What confused me the most was the fact that Lyotard says that technological development is "complexification" of the earth. However, he states that human beings are not the motor to technological development, just its continuer. To understand what he was getting at, I had to read a little more down the page.

"In granting all this, I concede that it isn't any human desire to know or transform reality that propels this techno-science, but a cosmic circumstance." (22).

What I took from this was that what Lyotard was trying to get at is technology was not something created by humans. It was discovered. As life evolved from a single cell, to humans, so did the need for these technological changes in order for our survival. It tied into the premise of creating a non-biological human life form because it is a fact that our biological home may not be suited for biological life in the future. So if humans are going to survive, it may have to be through technology.
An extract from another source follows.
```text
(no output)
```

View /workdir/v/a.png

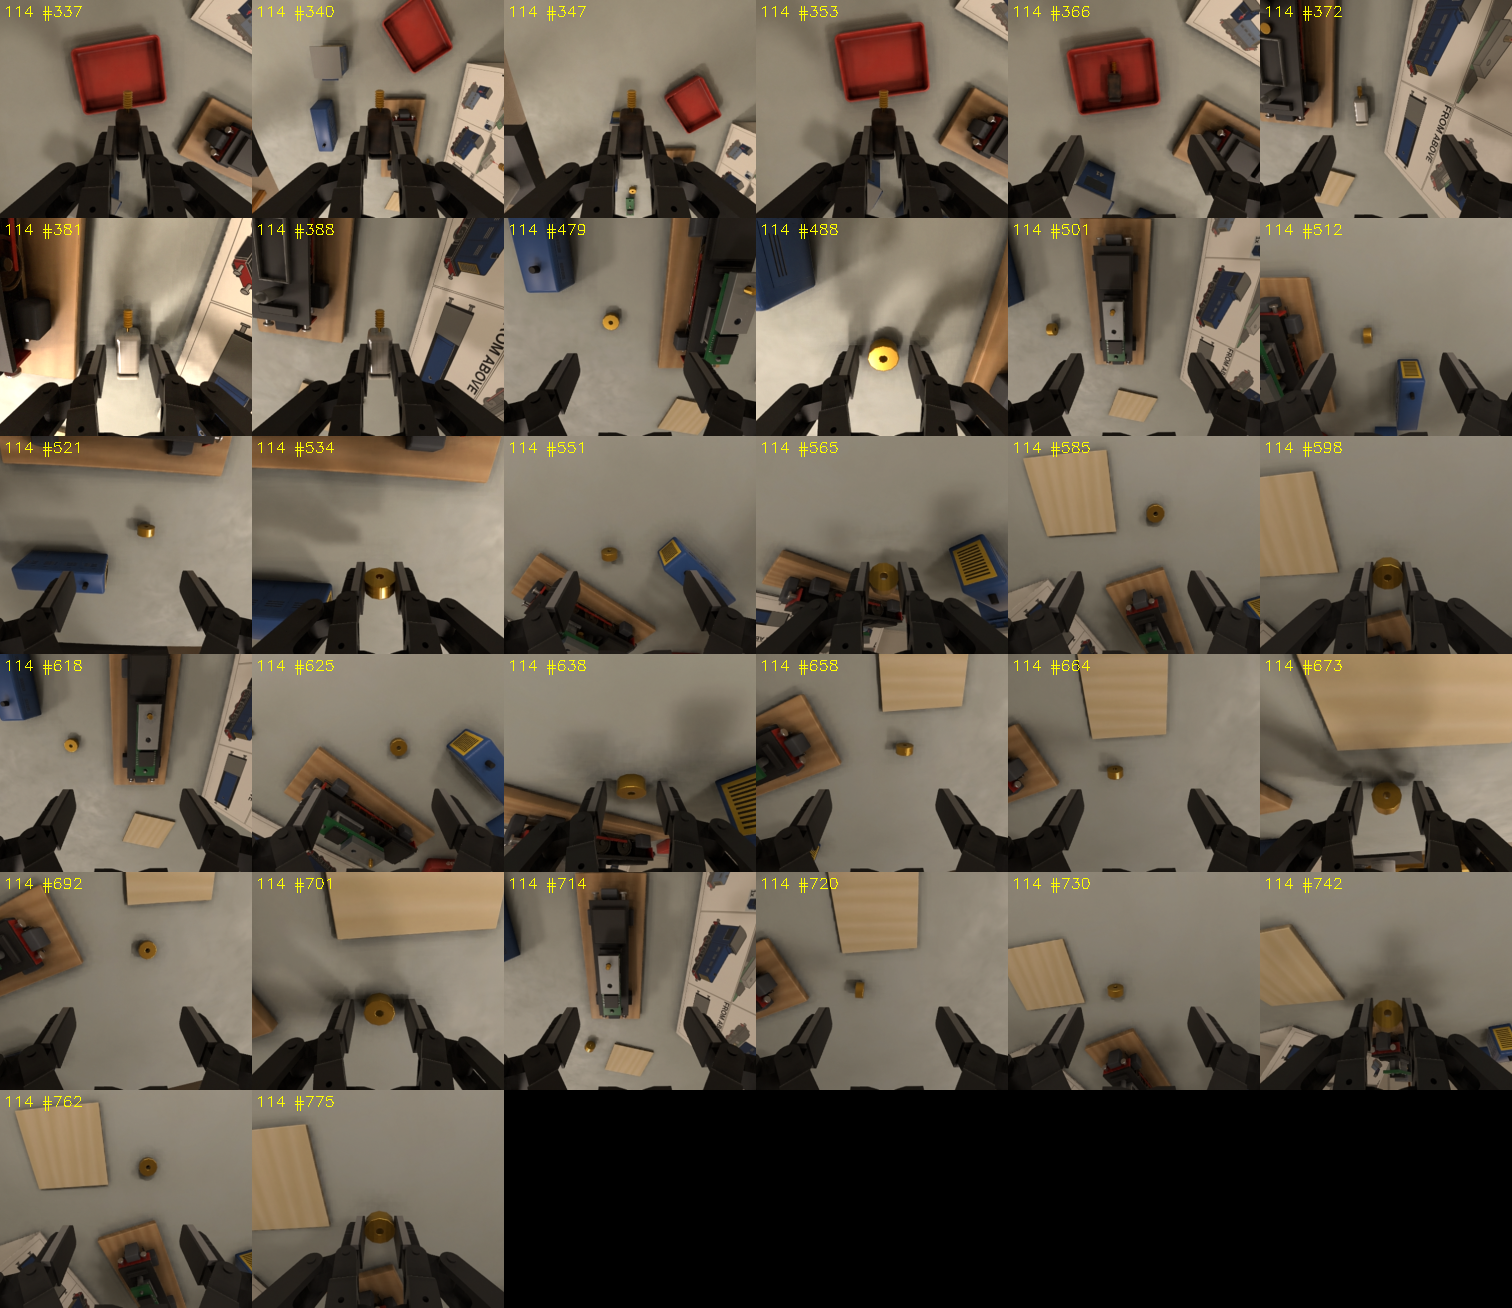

As for the reason why Lyotard wrote in such a confusing manner, the answer might be quite simple. To understand this essay, it takes very in-depth thinking, problem solving, and contextual clues. He is proving how amazing the machine of human thought actually is. How could somebody program an equivalent to human thought? How can anyone truely describe it? The way in which this essay is written, is a point all in itself, and it is a point well taken. There is still a lot of time to figure this problem out, but for now it seems impossible to create human thought.

Adam Johns said...

Phil - great feedback.

Chris - the rewritten version has the virtues of clarity and focus. It also has a single key difficulty: you do relatively little beyond repeating what Lyotard has to say in a slightly different way, and repeating some context that we discussed in detail in class. There is absolutely nothing of substance here about analyzing the passage itself, explaining why it's difficult or how we can figure it out (I think Phil raised the same issue about the earlier version). Instead it's all about the context - a context that we mostly raised in class anyway.